Über den Sandberg brandet der Verkehr. Die Straße trennt Ehrenfriedhof und Burgtorfriedhof, auf dem die Gräber bedeutender Lübecker Bürger liegen. Dazu zählen der Dichter Emanuel Geibel, der Schauspieler Günter Lüders, der Unternehmer Emil Possehl, das Familiengrab der Manns. Doch die Schriftsteller Thomas und Heinrich Mann haben an einem anderen Ort ihre letzte Ruhe gefunden. Der reich blühende Burgtorfriedhof mit seinen 8000 Grabstätten ist Stadt- und Kulturgeschichte pur. Beide Friedhöfe nennt Gundel Granow „Gedenk- und Denkorte“, die von einer kleinen Zahl von Gärtnern „liebevoll gepflegt werden“. Lübeck müsse sich noch viel stärker bewusst werden, dass diese Stadt nicht nur wegen ihrer kostbaren Bauten Weltkulturerbe sei. Die ausgeprägte hansestädtische Gartenkultur sei ein ganz fester Bestandteil der Kulturhauptstadt des Nordens.

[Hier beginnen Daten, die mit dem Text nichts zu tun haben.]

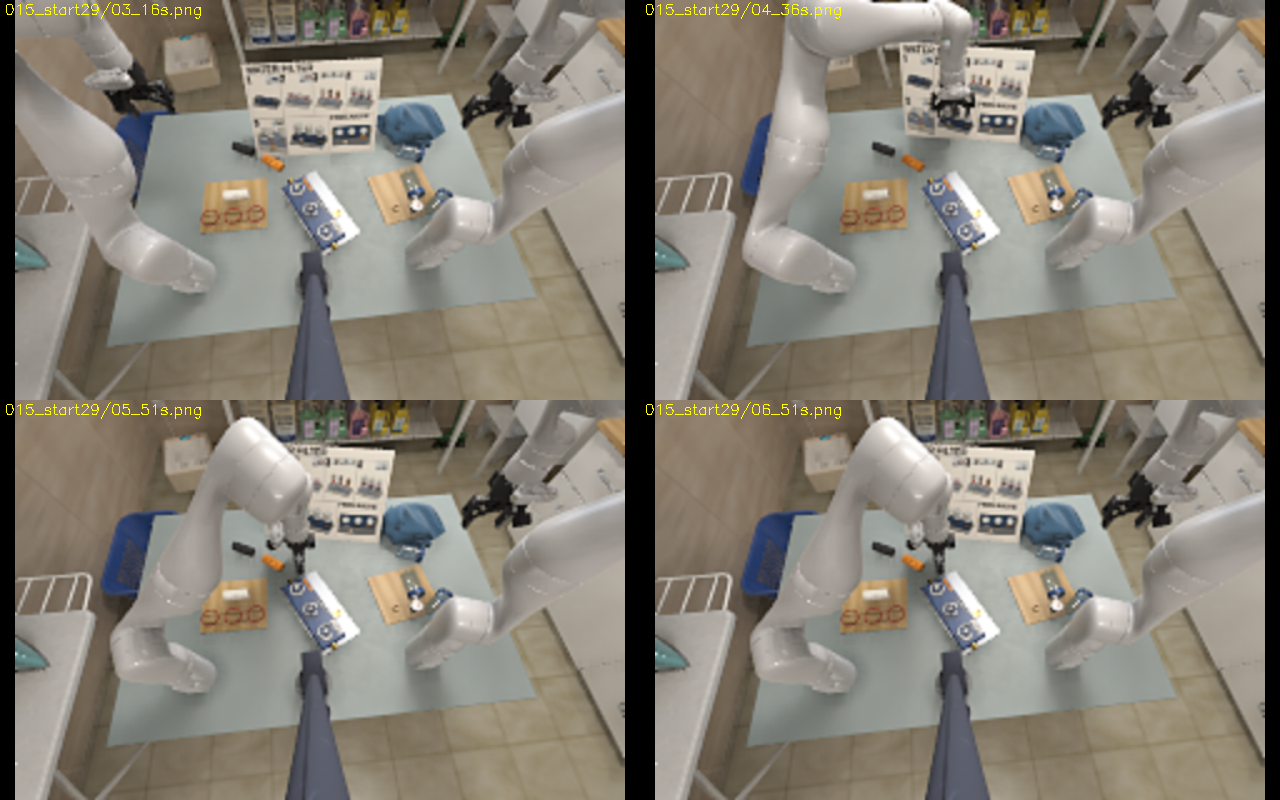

Auf ihrem Lieblingsspaziergang, der anschließend durch den Stadtpark führt, wird die Floristmeisterin nicht müde, von dem „Erleben der Jahreszeiten“ in diesen Parks zu schwärmen, die sich wie Perlen an einer Kette aneinanderreihen. „Hier kann sich der Besucher im Zauber der Blütenfarben verlieren“, sagt sie, hier würden Spaziergänger erleben, wie ein Wald nach dem Regen duftet. Gundel Granow:

„Natur ist das, was den Menschen entschleunigt.“ Im Stadtpark mit seinen 200 verschiedenen Baumarten verspürt das jeder. Der Park war einst eine verlandete Bucht der Wakenitz und wurde von Menschen kultiviert. Das ist auch heute noch möglich. Die Lübecker Bürger können Baumpaten werden, indem sie Bäume spenden.

Schulgarten: Nahe der Wakenitz befindet sich diese Oase für Pflanzenfreunde mit ihrer Fülle von gärtnerischen und naturkundlichen Themen.


Der Schlusspunkt (vielleicht der Höhepunkt) des Spazierganges von Gundel Granow ist der Schulgarten mit seinem Blütenfeuerwerk. Man muss nicht Floristmeisterin sein, um vollends aus dem Häuschen zu geraten. Linden-Laubengänge, Wildblumenwiese, Feuchtbiotope, Bauern- und Heidegärten: Hier finden auch die Ruhelosesten ihren Frieden.